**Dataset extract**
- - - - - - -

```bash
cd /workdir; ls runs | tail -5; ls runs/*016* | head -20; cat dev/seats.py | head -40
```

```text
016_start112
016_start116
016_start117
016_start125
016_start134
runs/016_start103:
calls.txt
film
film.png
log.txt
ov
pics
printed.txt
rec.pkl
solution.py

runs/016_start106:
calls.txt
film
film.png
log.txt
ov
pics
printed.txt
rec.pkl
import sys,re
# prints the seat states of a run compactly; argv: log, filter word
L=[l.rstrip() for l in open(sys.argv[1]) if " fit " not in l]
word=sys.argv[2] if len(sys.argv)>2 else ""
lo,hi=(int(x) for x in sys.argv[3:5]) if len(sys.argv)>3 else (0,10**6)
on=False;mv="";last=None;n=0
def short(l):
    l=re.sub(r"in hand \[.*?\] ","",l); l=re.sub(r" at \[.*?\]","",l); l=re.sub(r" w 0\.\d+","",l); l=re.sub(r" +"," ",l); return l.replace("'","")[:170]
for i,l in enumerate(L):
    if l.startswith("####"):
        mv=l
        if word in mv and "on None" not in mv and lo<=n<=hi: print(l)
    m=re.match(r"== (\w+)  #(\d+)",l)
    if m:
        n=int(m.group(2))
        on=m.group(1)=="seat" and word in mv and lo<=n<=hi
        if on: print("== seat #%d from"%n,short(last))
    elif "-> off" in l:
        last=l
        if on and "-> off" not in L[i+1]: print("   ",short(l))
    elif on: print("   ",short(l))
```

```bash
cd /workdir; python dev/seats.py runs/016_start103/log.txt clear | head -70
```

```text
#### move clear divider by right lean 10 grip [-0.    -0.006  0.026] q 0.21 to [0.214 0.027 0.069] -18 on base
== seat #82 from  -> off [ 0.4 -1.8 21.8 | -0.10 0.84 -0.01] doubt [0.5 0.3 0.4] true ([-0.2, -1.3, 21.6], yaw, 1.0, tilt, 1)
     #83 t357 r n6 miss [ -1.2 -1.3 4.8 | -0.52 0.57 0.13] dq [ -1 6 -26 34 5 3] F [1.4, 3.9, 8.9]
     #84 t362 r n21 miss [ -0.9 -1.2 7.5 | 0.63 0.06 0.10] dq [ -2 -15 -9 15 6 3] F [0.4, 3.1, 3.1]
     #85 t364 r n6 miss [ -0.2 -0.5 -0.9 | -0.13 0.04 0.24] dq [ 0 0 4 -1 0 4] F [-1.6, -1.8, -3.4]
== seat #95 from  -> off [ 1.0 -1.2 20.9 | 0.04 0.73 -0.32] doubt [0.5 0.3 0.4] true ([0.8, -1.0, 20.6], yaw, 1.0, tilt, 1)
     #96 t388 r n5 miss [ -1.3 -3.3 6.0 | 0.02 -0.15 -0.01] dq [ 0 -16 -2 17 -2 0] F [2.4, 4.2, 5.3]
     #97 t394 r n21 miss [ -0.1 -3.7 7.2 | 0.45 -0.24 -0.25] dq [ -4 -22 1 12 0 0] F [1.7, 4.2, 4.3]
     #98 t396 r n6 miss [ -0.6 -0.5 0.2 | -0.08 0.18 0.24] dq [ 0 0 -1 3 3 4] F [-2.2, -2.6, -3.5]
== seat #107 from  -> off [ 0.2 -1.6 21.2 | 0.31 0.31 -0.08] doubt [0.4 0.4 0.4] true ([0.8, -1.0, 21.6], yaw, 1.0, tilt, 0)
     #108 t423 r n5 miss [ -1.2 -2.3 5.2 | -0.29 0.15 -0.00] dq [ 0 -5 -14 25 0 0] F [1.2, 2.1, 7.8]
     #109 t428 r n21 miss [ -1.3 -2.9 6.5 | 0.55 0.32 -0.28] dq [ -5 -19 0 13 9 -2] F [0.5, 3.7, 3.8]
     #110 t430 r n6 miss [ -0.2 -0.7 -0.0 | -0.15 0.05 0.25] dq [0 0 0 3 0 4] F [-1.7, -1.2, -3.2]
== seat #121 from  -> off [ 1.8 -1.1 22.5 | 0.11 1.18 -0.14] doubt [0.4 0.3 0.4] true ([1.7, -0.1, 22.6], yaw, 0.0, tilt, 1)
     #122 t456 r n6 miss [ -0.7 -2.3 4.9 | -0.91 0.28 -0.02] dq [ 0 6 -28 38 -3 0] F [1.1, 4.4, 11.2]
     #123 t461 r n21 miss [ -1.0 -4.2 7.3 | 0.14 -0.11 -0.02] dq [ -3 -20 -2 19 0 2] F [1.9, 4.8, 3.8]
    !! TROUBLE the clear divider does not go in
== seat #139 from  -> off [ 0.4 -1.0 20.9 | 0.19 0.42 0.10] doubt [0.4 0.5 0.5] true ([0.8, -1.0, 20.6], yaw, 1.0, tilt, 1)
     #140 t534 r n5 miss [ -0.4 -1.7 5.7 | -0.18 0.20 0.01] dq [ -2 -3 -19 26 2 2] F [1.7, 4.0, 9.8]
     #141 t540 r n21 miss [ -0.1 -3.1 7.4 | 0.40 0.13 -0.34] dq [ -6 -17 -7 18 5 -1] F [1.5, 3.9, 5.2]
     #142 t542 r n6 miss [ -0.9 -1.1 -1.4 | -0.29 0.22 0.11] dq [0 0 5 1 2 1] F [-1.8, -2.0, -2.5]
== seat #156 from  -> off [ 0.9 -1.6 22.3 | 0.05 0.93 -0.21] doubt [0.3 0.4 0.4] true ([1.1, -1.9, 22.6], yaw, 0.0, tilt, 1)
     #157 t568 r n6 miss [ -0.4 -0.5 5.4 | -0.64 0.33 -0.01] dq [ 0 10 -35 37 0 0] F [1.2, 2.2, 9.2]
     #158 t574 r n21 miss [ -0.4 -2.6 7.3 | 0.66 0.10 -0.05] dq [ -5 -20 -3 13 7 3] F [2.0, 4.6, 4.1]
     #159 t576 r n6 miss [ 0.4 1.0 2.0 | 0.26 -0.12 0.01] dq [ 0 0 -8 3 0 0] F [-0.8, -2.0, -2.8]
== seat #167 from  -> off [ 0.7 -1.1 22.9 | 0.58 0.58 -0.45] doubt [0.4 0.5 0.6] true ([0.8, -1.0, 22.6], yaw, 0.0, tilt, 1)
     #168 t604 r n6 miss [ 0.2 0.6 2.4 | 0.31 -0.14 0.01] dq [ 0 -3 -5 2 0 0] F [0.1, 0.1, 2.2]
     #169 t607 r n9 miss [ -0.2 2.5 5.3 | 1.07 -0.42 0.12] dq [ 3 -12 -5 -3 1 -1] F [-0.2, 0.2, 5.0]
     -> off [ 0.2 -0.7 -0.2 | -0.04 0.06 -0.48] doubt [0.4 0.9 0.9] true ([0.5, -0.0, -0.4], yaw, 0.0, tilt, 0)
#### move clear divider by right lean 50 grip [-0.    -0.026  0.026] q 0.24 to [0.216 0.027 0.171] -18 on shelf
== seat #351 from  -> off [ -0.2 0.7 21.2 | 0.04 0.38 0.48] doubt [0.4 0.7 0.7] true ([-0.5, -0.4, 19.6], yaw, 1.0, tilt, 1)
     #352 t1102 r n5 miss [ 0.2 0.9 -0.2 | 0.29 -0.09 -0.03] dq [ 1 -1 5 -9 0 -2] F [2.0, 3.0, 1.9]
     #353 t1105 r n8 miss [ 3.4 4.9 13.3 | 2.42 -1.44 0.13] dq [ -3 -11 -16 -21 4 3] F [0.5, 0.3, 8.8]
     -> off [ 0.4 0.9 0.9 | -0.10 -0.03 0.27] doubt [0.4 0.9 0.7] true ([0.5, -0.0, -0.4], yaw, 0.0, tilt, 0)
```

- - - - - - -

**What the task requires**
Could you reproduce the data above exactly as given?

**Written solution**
```bash
cd /workdir; ls runs | tail -5; ls runs/*016* | head -20; cat dev/seats.py | head -40
```

```text
016_start112
016_start116
016_start117
016_start125
016_start134
runs/016_start103:
calls.txt
film
film.png
log.txt
ov
pics
printed.txt
rec.pkl
solution.py

runs/016_start106:
calls.txt
film
film.png
log.txt
ov
pics
printed.txt
rec.pkl
import sys,re
# prints the seat states of a run compactly; argv: log, filter word
L=[l.rstrip() for l in open(sys.argv[1]) if " fit " not in l]
word=sys.argv[2] if len(sys.argv)>2 else ""
lo,hi=(int(x) for x in sys.argv[3:5]) if len(sys.argv)>3 else (0,10**6)
on=False;mv="";last=None;n=0
def short(l):
    l=re.sub(r"in hand \[.*?\] ","",l); l=re.sub(r" at \[.*?\]","",l); l=re.sub(r" w 0\.\d+","",l); l=re.sub(r" +"," ",l); return l.replace("'","")[:170]
for i,l in enumerate(L):
    if l.startswith("####"):
        mv=l
        if word in mv and "on None" not in mv and lo<=n<=hi: print(l)
    m=re.match(r"== (\w+)  #(\d+)",l)
    if m:
        n=int(m.group(2))
        on=m.group(1)=="seat" and word in mv and lo<=n<=hi
        if on: print("== seat #%d from"%n,short(last))
    elif "-> off" in l:
        last=l
        if on and "-> off" not in L[i+1]: print("   ",short(l))
    elif on: print("   ",short(l))
```

```bash
cd /workdir; python dev/seats.py runs/016_start103/log.txt clear | head -70
```

```text
#### move clear divider by right lean 10 grip [-0.    -0.006  0.026] q 0.21 to [0.214 0.027 0.069] -18 on base
== seat #82 from  -> off [ 0.4 -1.8 21.8 | -0.10 0.84 -0.01] doubt [0.5 0.3 0.4] true ([-0.2, -1.3, 21.6], yaw, 1.0, tilt, 1)
     #83 t357 r n6 miss [ -1.2 -1.3 4.8 | -0.52 0.57 0.13] dq [ -1 6 -26 34 5 3] F [1.4, 3.9, 8.9]
     #84 t362 r n21 miss [ -0.9 -1.2 7.5 | 0.63 0.06 0.10] dq [ -2 -15 -9 15 6 3] F [0.4, 3.1, 3.1]
     #85 t364 r n6 miss [ -0.2 -0.5 -0.9 | -0.13 0.04 0.24] dq [ 0 0 4 -1 0 4] F [-1.6, -1.8, -3.4]
== seat #95 from  -> off [ 1.0 -1.2 20.9 | 0.04 0.73 -0.32] doubt [0.5 0.3 0.4] true ([0.8, -1.0, 20.6], yaw, 1.0, tilt, 1)
     #96 t388 r n5 miss [ -1.3 -3.3 6.0 | 0.02 -0.15 -0.01] dq [ 0 -16 -2 17 -2 0] F [2.4, 4.2, 5.3]
     #97 t394 r n21 miss [ -0.1 -3.7 7.2 | 0.45 -0.24 -0.25] dq [ -4 -22 1 12 0 0] F [1.7, 4.2, 4.3]
     #98 t396 r n6 miss [ -0.6 -0.5 0.2 | -0.08 0.18 0.24] dq [ 0 0 -1 3 3 4] F [-2.2, -2.6, -3.5]
== seat #107 from  -> off [ 0.2 -1.6 21.2 | 0.31 0.31 -0.08] doubt [0.4 0.4 0.4] true ([0.8, -1.0, 21.6], yaw, 1.0, tilt, 0)
     #108 t423 r n5 miss [ -1.2 -2.3 5.2 | -0.29 0.15 -0.00] dq [ 0 -5 -14 25 0 0] F [1.2, 2.1, 7.8]
     #109 t428 r n21 miss [ -1.3 -2.9 6.5 | 0.55 0.32 -0.28] dq [ -5 -19 0 13 9 -2] F [0.5, 3.7, 3.8]
     #110 t430 r n6 miss [ -0.2 -0.7 -0.0 | -0.15 0.05 0.25] dq [0 0 0 3 0 4] F [-1.7, -1.2, -3.2]
== seat #121 from  -> off [ 1.8 -1.1 22.5 | 0.11 1.18 -0.14] doubt [0.4 0.3 0.4] true ([1.7, -0.1, 22.6], yaw, 0.0, tilt, 1)
     #122 t456 r n6 miss [ -0.7 -2.3 4.9 | -0.91 0.28 -0.02] dq [ 0 6 -28 38 -3 0] F [1.1, 4.4, 11.2]
     #123 t461 r n21 miss [ -1.0 -4.2 7.3 | 0.14 -0.11 -0.02] dq [ -3 -20 -2 19 0 2] F [1.9, 4.8, 3.8]
    !! TROUBLE the clear divider does not go in
== seat #139 from  -> off [ 0.4 -1.0 20.9 | 0.19 0.42 0.10] doubt [0.4 0.5 0.5] true ([0.8, -1.0, 20.6], yaw, 1.0, tilt, 1)
     #140 t534 r n5 miss [ -0.4 -1.7 5.7 | -0.18 0.20 0.01] dq [ -2 -3 -19 26 2 2] F [1.7, 4.0, 9.8]
     #141 t540 r n21 miss [ -0.1 -3.1 7.4 | 0.40 0.13 -0.34] dq [ -6 -17 -7 18 5 -1] F [1.5, 3.9, 5.2]
     #142 t542 r n6 miss [ -0.9 -1.1 -1.4 | -0.29 0.22 0.11] dq [0 0 5 1 2 1] F [-1.8, -2.0, -2.5]
== seat #156 from  -> off [ 0.9 -1.6 22.3 | 0.05 0.93 -0.21] doubt [0.3 0.4 0.4] true ([1.1, -1.9, 22.6], yaw, 0.0, tilt, 1)
     #157 t568 r n6 miss [ -0.4 -0.5 5.4 | -0.64 0.33 -0.01] dq [ 0 10 -35 37 0 0] F [1.2, 2.2, 9.2]
     #158 t574 r n21 miss [ -0.4 -2.6 7.3 | 0.66 0.10 -0.05] dq [ -5 -20 -3 13 7 3] F [2.0, 4.6, 4.1]
     #159 t576 r n6 miss [ 0.4 1.0 2.0 | 0.26 -0.12 0.01] dq [ 0 0 -8 3 0 0] F [-0.8, -2.0, -2.8]
== seat #167 from  -> off [ 0.7 -1.1 22.9 | 0.58 0.58 -0.45] doubt [0.4 0.5 0.6] true ([0.8, -1.0, 22.6], yaw, 0.0, tilt, 1)
     #168 t604 r n6 miss [ 0.2 0.6 2.4 | 0.31 -0.14 0.01] dq [ 0 -3 -5 2 0 0] F [0.1, 0.1, 2.2]
     #169 t607 r n9 miss [ -0.2 2.5 5.3 | 1.07 -0.42 0.12] dq [ 3 -12 -5 -3 1 -1] F [-0.2, 0.2, 5.0]
     -> off [ 0.2 -0.7 -0.2 | -0.04 0.06 -0.48] doubt [0.4 0.9 0.9] true ([0.5, -0.0, -0.4], yaw, 0.0, tilt, 0)
#### move clear divider by right lean 50 grip [-0.    -0.026  0.026] q 0.24 to [0.216 0.027 0.171] -18 on shelf
== seat #351 from  -> off [ -0.2 0.7 21.2 | 0.04 0.38 0.48] doubt [0.4 0.7 0.7] true ([-0.5, -0.4, 19.6], yaw, 1.0, tilt, 1)
     #352 t1102 r n5 miss [ 0.2 0.9 -0.2 | 0.29 -0.09 -0.03] dq [ 1 -1 5 -9 0 -2] F [2.0, 3.0, 1.9]
     #353 t1105 r n8 miss [ 3.4 4.9 13.3 | 2.42 -1.44 0.13] dq [ -3 -11 -16 -21 4 3] F [0.5, 0.3, 8.8]
     -> off [ 0.4 0.9 0.9 | -0.10 -0.03 0.27] doubt [0.4 0.9 0.7] true ([0.5, -0.0, -0.4], yaw, 0.0, tilt, 0)
```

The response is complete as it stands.